Nenhuma das súmulas do TJSC trata de dissolução de sociedade ou exclusão de sócio: a orientação vem do STJ.

O que reunir antes de convocar a reunião?

Contrato social consolidado, quadro de quotas atualizado e a prova documental dos atos que se pretende imputar ao sócio, organizada por data.

Comece pelo contrato social consolidado, o mesmo documento que o art. 599, § 1º, do CPC exige na petição inicial da dissolução parcial. Procure nele a cláusula de exclusão por justa causa e confira o percentual de capital de cada sócio: essas duas informações definem se o caminho é a reunião ou o processo. Depois monte a pasta de prova — extratos, lançamentos, contratos, mensagens —, cada documento amarrado a uma data e a um fato, não a uma impressão geral.

Três prazos organizam o resto. Havendo cláusula e maioria, a reunião ou assembleia precisa ser especialmente convocada, com a exclusão na ordem do dia e ciência ao acusado com folga para preparar defesa. Assinada a alteração contratual, correm trinta dias para o arquivamento na Junta Comercial, sob pena de os efeitos deixarem de retroagir à assinatura. E, a partir da averbação, corre o prazo de dois anos do art. 1.032 durante o qual o excluído ainda responde por obrigações sociais.

Não havendo cláusula, a reunião não resolve — e convocá-la assim mesmo entrega ao outro lado, de graça, o aviso de que ele está prestes a ser afastado. A leitura do contrato vem antes de qualquer conversa, e a escolha entre notificar, negociar a saída ou ajuizar a dissolução parcial se toma com a pasta já montada.

Perguntas frequentes

Dá para excluir um sócio sem entrar com ação judicial?

Depende do contrato social.

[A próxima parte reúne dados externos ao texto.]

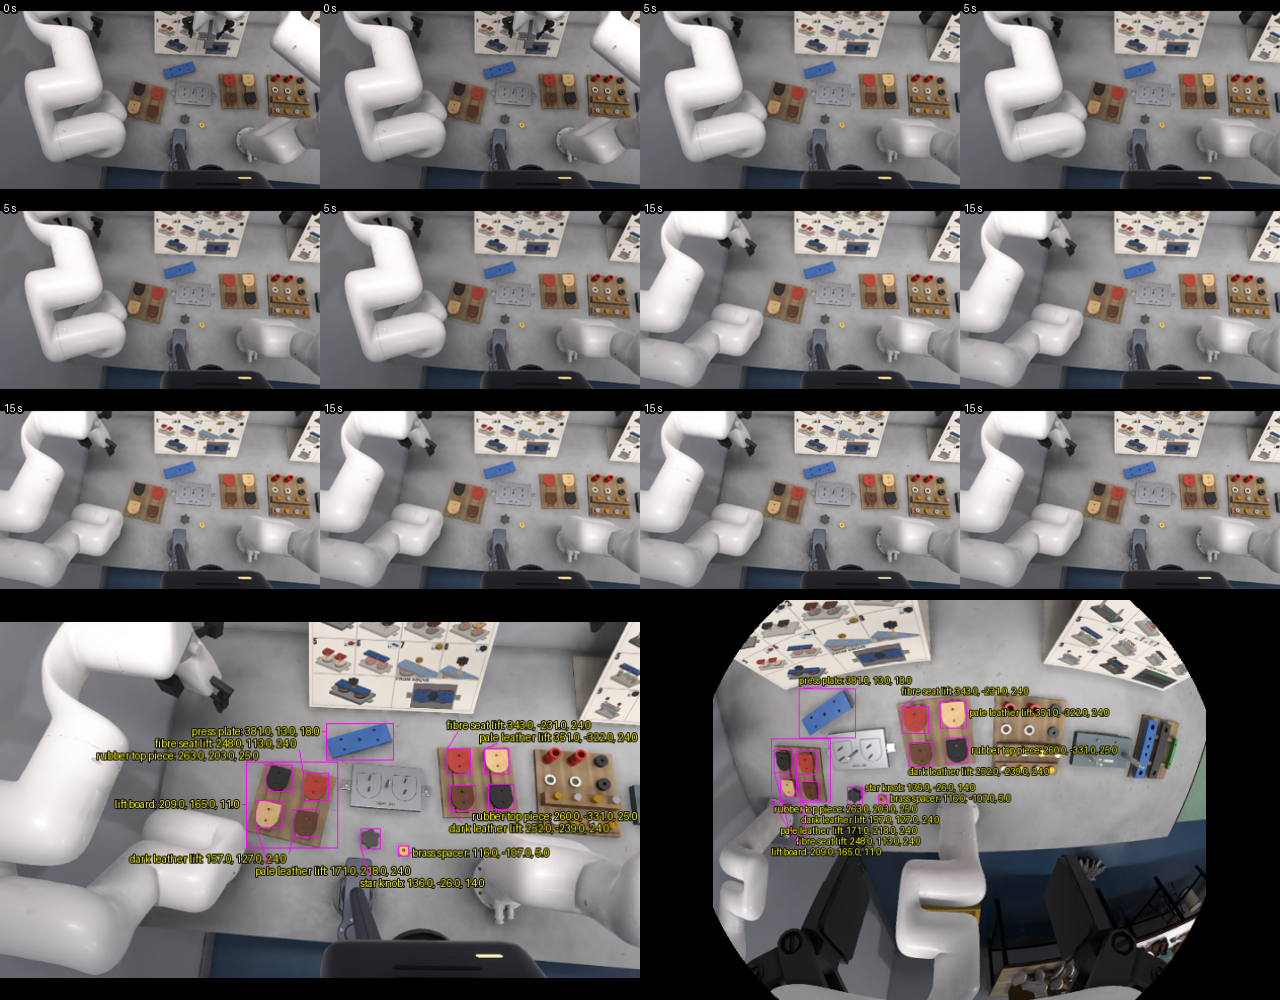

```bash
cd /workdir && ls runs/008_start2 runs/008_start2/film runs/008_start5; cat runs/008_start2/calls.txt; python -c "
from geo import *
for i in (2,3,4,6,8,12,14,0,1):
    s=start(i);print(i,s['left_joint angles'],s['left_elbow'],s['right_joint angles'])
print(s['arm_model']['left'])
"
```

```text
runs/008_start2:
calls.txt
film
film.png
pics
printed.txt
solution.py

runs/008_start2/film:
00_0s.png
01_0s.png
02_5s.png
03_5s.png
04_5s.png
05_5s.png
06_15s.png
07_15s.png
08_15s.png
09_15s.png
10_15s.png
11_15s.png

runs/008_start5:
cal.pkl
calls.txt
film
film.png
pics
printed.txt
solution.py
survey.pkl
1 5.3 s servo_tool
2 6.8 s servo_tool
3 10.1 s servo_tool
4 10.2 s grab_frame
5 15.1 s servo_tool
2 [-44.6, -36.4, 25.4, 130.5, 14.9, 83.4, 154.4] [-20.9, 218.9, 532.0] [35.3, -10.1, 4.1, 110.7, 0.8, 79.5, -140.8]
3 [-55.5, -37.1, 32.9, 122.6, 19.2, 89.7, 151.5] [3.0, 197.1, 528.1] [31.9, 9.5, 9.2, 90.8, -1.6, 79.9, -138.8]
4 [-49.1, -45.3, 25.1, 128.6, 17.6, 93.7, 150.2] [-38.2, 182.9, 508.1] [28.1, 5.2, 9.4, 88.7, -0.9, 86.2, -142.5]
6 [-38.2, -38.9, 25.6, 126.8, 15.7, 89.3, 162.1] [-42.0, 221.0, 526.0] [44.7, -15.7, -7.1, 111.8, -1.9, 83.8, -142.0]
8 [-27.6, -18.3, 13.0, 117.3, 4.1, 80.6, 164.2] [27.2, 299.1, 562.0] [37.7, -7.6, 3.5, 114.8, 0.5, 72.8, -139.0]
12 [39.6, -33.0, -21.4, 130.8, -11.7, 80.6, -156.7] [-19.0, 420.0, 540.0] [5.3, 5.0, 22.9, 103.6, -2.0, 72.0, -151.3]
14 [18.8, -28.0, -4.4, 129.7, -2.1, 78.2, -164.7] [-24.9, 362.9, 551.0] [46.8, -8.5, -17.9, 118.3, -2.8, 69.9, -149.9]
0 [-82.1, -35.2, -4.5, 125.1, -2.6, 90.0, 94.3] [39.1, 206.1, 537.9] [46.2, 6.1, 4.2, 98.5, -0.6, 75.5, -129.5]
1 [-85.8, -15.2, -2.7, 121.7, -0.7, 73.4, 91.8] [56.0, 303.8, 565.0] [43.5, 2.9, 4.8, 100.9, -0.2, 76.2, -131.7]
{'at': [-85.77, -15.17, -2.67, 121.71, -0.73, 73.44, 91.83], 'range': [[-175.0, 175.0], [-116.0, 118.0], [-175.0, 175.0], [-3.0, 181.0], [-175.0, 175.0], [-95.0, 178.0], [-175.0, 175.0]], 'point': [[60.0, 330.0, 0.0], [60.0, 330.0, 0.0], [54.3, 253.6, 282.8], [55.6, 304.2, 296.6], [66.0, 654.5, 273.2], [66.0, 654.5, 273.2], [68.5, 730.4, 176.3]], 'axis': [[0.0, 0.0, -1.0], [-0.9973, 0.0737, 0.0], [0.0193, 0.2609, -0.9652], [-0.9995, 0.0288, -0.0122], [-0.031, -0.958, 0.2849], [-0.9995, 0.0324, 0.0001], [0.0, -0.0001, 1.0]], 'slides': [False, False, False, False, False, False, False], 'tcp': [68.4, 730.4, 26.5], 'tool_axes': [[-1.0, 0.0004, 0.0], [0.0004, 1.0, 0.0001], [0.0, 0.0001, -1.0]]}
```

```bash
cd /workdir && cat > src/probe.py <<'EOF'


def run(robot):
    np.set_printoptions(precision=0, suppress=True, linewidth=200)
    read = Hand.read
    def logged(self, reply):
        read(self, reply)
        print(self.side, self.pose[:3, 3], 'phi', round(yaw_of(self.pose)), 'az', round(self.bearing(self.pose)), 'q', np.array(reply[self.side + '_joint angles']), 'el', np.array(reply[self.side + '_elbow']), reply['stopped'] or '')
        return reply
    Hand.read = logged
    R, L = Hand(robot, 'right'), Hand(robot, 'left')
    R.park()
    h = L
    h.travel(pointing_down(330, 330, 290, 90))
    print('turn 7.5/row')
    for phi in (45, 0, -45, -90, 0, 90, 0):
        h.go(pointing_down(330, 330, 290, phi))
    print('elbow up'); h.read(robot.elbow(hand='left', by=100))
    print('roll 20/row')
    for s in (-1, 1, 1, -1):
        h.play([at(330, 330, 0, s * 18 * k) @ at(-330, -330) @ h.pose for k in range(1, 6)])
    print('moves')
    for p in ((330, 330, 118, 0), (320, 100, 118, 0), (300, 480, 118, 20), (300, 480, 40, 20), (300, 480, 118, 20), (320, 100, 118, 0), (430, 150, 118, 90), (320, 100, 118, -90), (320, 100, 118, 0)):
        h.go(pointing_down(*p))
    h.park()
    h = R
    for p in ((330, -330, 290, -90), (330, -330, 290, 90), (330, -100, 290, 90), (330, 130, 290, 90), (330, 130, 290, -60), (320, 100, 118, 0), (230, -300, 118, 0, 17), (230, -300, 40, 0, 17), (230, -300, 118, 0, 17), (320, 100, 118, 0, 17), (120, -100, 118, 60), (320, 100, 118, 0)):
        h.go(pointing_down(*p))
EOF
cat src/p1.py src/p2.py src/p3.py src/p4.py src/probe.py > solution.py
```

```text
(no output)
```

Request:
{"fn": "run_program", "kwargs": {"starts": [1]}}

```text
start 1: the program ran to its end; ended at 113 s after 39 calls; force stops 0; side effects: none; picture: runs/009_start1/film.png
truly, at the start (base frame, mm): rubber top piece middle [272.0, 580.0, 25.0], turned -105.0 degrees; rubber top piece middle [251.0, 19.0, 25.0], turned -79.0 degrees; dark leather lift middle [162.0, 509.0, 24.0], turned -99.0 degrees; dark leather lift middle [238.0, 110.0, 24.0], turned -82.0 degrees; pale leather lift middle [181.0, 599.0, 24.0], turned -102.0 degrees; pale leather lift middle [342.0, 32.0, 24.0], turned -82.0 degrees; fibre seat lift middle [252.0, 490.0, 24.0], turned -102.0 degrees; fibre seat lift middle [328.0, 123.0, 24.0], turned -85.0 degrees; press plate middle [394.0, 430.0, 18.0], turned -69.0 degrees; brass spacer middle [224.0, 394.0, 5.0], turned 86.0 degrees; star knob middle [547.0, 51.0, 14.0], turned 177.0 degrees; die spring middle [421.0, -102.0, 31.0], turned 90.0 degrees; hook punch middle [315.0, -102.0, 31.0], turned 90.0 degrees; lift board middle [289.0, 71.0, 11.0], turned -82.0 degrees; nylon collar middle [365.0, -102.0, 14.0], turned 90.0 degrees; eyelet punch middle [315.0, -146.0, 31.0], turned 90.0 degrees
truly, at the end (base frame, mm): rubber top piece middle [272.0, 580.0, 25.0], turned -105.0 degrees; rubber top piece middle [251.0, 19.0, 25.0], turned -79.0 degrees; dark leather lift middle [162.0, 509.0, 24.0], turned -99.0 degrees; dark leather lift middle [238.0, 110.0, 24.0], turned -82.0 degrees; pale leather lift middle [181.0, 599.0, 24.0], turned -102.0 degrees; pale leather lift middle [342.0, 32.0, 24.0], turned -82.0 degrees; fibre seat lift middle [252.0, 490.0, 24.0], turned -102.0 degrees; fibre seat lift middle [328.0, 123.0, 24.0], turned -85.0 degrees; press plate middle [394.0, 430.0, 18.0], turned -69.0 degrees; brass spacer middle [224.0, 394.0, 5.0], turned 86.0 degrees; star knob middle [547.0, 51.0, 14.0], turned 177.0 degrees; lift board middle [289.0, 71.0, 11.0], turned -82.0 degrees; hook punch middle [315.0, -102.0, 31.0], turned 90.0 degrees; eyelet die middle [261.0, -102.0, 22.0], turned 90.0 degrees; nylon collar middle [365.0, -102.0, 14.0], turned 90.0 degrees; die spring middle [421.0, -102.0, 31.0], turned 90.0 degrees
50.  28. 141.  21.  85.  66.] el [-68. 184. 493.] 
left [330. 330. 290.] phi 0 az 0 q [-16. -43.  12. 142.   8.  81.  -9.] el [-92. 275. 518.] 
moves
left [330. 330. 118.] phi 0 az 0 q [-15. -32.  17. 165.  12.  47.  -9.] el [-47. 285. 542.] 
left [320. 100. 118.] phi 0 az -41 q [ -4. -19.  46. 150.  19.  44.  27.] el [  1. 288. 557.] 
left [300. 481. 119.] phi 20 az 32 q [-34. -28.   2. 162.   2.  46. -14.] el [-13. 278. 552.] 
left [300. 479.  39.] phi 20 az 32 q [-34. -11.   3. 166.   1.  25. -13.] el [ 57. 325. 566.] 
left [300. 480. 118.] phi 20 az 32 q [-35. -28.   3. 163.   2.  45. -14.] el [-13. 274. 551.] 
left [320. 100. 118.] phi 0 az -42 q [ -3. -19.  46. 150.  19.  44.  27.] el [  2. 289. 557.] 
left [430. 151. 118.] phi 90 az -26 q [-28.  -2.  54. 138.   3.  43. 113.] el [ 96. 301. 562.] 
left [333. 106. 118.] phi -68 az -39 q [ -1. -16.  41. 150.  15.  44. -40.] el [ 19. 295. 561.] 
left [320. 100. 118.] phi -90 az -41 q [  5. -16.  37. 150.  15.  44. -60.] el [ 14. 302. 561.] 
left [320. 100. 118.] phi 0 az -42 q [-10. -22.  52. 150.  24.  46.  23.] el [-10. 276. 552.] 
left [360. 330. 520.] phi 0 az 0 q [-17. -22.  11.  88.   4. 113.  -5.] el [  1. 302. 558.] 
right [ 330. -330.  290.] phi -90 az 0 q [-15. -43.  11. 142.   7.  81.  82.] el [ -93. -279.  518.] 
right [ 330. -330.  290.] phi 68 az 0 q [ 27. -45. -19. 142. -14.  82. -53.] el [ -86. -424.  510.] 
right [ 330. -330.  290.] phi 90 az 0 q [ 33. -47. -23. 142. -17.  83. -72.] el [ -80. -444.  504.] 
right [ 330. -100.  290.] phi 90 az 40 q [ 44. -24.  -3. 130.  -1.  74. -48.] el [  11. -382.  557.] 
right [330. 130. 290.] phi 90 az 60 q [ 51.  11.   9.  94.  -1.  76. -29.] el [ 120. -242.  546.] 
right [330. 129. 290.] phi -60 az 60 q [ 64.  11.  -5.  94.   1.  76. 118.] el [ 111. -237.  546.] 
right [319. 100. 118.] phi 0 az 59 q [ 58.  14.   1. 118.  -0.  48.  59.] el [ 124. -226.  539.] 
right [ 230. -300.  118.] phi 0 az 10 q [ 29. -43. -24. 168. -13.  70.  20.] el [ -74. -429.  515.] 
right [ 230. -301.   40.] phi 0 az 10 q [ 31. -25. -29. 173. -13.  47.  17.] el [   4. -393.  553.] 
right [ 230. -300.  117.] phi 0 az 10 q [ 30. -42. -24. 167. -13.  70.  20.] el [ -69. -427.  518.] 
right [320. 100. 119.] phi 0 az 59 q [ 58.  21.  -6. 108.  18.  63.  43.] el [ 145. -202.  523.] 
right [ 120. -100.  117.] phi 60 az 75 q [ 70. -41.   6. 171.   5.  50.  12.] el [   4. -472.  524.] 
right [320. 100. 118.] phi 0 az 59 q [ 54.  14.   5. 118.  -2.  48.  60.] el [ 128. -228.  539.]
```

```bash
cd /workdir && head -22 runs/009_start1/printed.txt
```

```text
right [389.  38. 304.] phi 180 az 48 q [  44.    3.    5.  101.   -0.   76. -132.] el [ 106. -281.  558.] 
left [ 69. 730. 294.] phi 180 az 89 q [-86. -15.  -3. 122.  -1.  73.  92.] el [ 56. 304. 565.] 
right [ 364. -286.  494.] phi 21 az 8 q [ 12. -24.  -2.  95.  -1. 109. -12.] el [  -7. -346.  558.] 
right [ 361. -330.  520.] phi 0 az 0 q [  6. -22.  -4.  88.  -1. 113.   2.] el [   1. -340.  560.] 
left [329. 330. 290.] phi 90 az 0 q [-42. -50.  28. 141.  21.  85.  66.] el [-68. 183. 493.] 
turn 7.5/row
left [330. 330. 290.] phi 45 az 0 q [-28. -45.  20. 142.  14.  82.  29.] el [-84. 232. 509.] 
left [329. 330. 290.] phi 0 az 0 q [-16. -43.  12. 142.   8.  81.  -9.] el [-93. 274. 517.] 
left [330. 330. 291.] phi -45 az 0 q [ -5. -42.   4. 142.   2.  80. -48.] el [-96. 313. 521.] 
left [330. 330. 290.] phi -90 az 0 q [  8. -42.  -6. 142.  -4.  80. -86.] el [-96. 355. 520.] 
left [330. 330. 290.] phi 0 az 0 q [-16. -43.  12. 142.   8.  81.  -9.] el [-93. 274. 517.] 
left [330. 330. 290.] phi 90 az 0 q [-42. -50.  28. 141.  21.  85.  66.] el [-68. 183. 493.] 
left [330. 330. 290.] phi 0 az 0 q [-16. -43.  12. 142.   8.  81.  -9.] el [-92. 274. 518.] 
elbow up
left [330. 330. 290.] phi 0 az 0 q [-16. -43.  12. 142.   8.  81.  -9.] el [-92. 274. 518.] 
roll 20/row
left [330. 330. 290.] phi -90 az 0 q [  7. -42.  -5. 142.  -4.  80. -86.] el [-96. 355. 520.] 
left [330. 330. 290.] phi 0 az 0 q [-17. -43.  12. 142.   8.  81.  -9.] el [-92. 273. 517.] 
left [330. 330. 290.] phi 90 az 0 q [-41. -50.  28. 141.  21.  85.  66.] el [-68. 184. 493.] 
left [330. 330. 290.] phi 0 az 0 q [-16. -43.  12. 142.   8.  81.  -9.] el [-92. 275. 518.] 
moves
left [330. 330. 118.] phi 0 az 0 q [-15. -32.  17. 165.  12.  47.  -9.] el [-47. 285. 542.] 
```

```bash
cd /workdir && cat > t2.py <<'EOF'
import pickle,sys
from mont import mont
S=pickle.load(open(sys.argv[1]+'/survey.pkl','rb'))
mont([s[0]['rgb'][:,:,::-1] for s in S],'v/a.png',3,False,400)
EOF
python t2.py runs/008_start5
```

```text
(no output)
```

O art. 1.085 do Código Civil só admite a exclusão extrajudicial quando o contrato prevê a exclusão por justa causa, e ainda exige maioria representativa de mais da metade do capital, atos de inegável gravidade e risco à continuidade da empresa. Sem a cláusula, o caminho é a ação de dissolução parcial, que o art. 600, V, do CPC autoriza a própria sociedade a propor nos casos em que a lei não permite a exclusão extrajudicial.

Briga entre sócios é justa causa para excluir alguém?

O STJ decidiu que a simples alegação de quebra da affectio societatis não basta: é preciso demonstrar a justa causa, comprovando o inadimplemento do dever de colaboração e especificando os atos que prejudicaram o fim social (REsp 1.129.222-PR, Terceira Turma, 2011). O Enunciado 67 da I Jornada de Direito Civil vai na mesma linha. O que se leva à reunião ou ao processo são fatos datados e documentados, não o histórico do desentendimento.

A empresa tem só dois sócios. Muda alguma coisa?

Muda o procedimento. Desde a Lei 13.792, de 3 de janeiro de 2019, o parágrafo único do art. 1.085 dispensa a reunião ou assembleia especialmente convocada quando há apenas dois sócios na sociedade. Os requisitos de fundo continuam de pé: cláusula no contrato social, atos de inegável gravidade e risco à continuidade da empresa. O Enunciado 17 da I Jornada de Direito Comercial admite essa exclusão pelo titular de mais da metade do capital.

Excluído o sócio, quando a empresa deixa de dividir passivo com ele?

Não é na deliberação, é no registro: o art. 1.086 do Código Civil remete a exclusão aos arts. 1.031 e 1.032, e é a averbação da alteração contratual que abre o prazo de dois anos de responsabilidade residual do excluído. Enquanto a averbação não é requerida, ele permanece exposto também às obrigações contraídas depois de afastado — e a sociedade segue aparecendo, perante terceiros, com uma composição que já não tem.